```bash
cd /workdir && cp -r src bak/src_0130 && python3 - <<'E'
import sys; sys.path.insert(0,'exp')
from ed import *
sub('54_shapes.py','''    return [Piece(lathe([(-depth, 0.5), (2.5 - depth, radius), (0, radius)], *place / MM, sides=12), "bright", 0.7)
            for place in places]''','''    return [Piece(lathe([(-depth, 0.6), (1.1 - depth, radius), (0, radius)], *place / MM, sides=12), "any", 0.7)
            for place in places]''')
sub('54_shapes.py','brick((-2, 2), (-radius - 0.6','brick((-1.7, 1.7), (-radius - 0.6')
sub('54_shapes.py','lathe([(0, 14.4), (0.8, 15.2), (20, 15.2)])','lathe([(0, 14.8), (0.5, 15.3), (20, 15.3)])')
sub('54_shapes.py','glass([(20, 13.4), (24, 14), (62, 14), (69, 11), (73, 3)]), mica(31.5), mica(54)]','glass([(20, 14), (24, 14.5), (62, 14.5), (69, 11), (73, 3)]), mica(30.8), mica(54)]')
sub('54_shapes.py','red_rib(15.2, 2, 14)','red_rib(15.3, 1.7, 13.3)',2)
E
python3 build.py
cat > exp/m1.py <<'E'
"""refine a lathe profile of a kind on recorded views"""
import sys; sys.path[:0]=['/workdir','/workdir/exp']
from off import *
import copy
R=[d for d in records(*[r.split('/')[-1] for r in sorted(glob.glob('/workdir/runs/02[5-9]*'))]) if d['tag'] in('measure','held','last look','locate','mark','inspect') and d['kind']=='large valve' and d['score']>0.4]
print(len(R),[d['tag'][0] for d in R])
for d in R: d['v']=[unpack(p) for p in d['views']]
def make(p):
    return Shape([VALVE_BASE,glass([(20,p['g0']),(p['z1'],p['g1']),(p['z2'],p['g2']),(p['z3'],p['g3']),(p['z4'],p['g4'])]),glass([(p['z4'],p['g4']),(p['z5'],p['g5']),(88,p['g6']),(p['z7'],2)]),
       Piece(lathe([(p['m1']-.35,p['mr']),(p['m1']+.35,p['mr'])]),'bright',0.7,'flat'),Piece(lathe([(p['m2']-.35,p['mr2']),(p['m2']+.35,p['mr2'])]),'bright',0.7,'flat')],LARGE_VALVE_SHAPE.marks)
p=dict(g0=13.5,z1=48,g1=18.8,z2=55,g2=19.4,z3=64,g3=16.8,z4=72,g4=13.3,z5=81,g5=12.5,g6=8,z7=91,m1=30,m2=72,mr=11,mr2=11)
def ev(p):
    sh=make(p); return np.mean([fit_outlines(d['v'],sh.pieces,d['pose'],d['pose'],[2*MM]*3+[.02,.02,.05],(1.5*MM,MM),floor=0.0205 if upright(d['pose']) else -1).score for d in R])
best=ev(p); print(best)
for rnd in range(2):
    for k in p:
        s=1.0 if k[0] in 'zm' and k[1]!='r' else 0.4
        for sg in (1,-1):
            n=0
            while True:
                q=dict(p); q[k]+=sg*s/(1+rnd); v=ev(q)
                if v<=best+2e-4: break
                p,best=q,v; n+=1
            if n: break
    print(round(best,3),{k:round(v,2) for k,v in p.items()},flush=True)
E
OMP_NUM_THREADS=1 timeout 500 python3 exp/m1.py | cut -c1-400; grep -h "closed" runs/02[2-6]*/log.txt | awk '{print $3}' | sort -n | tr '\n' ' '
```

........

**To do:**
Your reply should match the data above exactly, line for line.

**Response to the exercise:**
```bash
cd /workdir && cp -r src bak/src_0130 && python3 - <<'E'
import sys; sys.path.insert(0,'exp')
from ed import *
sub('54_shapes.py','''    return [Piece(lathe([(-depth, 0.5), (2.5 - depth, radius), (0, radius)], *place / MM, sides=12), "bright", 0.7)
            for place in places]''','''    return [Piece(lathe([(-depth, 0.6), (1.1 - depth, radius), (0, radius)], *place / MM, sides=12), "any", 0.7)
            for place in places]''')
sub('54_shapes.py','brick((-2, 2), (-radius - 0.6','brick((-1.7, 1.7), (-radius - 0.6')
sub('54_shapes.py','lathe([(0, 14.4), (0.8, 15.2), (20, 15.2)])','lathe([(0, 14.8), (0.5, 15.3), (20, 15.3)])')
sub('54_shapes.py','glass([(20, 13.4), (24, 14), (62, 14), (69, 11), (73, 3)]), mica(31.5), mica(54)]','glass([(20, 14), (24, 14.5), (62, 14.5), (69, 11), (73, 3)]), mica(30.8), mica(54)]')
sub('54_shapes.py','red_rib(15.2, 2, 14)','red_rib(15.3, 1.7, 13.3)',2)
E
python3 build.py
cat > exp/m1.py <<'E'
"""refine a lathe profile of a kind on recorded views"""
import sys; sys.path[:0]=['/workdir','/workdir/exp']
from off import *
import copy
R=[d for d in records(*[r.split('/')[-1] for r in sorted(glob.glob('/workdir/runs/02[5-9]*'))]) if d['tag'] in('measure','held','last look','locate','mark','inspect') and d['kind']=='large valve' and d['score']>0.4]
print(len(R),[d['tag'][0] for d in R])
for d in R: d['v']=[unpack(p) for p in d['views']]
def make(p):
    return Shape([VALVE_BASE,glass([(20,p['g0']),(p['z1'],p['g1']),(p['z2'],p['g2']),(p['z3'],p['g3']),(p['z4'],p['g4'])]),glass([(p['z4'],p['g4']),(p['z5'],p['g5']),(88,p['g6']),(p['z7'],2)]),
       Piece(lathe([(p['m1']-.35,p['mr']),(p['m1']+.35,p['mr'])]),'bright',0.7,'flat'),Piece(lathe([(p['m2']-.35,p['mr2']),(p['m2']+.35,p['mr2'])]),'bright',0.7,'flat')],LARGE_VALVE_SHAPE.marks)
p=dict(g0=13.5,z1=48,g1=18.8,z2=55,g2=19.4,z3=64,g3=16.8,z4=72,g4=13.3,z5=81,g5=12.5,g6=8,z7=91,m1=30,m2=72,mr=11,mr2=11)
def ev(p):
    sh=make(p); return np.mean([fit_outlines(d['v'],sh.pieces,d['pose'],d['pose'],[2*MM]*3+[.02,.02,.05],(1.5*MM,MM),floor=0.0205 if upright(d['pose']) else -1).score for d in R])
best=ev(p); print(best)
for rnd in range(2):
    for k in p:
        s=1.0 if k[0] in 'zm' and k[1]!='r' else 0.4
        for sg in (1,-1):
            n=0
            while True:
                q=dict(p); q[k]+=sg*s/(1+rnd); v=ev(q)
                if v<=best+2e-4: break
                p,best=q,v; n+=1
            if n: break
    print(round(best,3),{k:round(v,2) for k,v in p.items()},flush=True)
E
OMP_NUM_THREADS=1 timeout 500 python3 exp/m1.py | cut -c1-400; grep -h "closed" runs/02[2-6]*/log.txt | awk '{print $3}' | sort -n | tr '\n' ' '
```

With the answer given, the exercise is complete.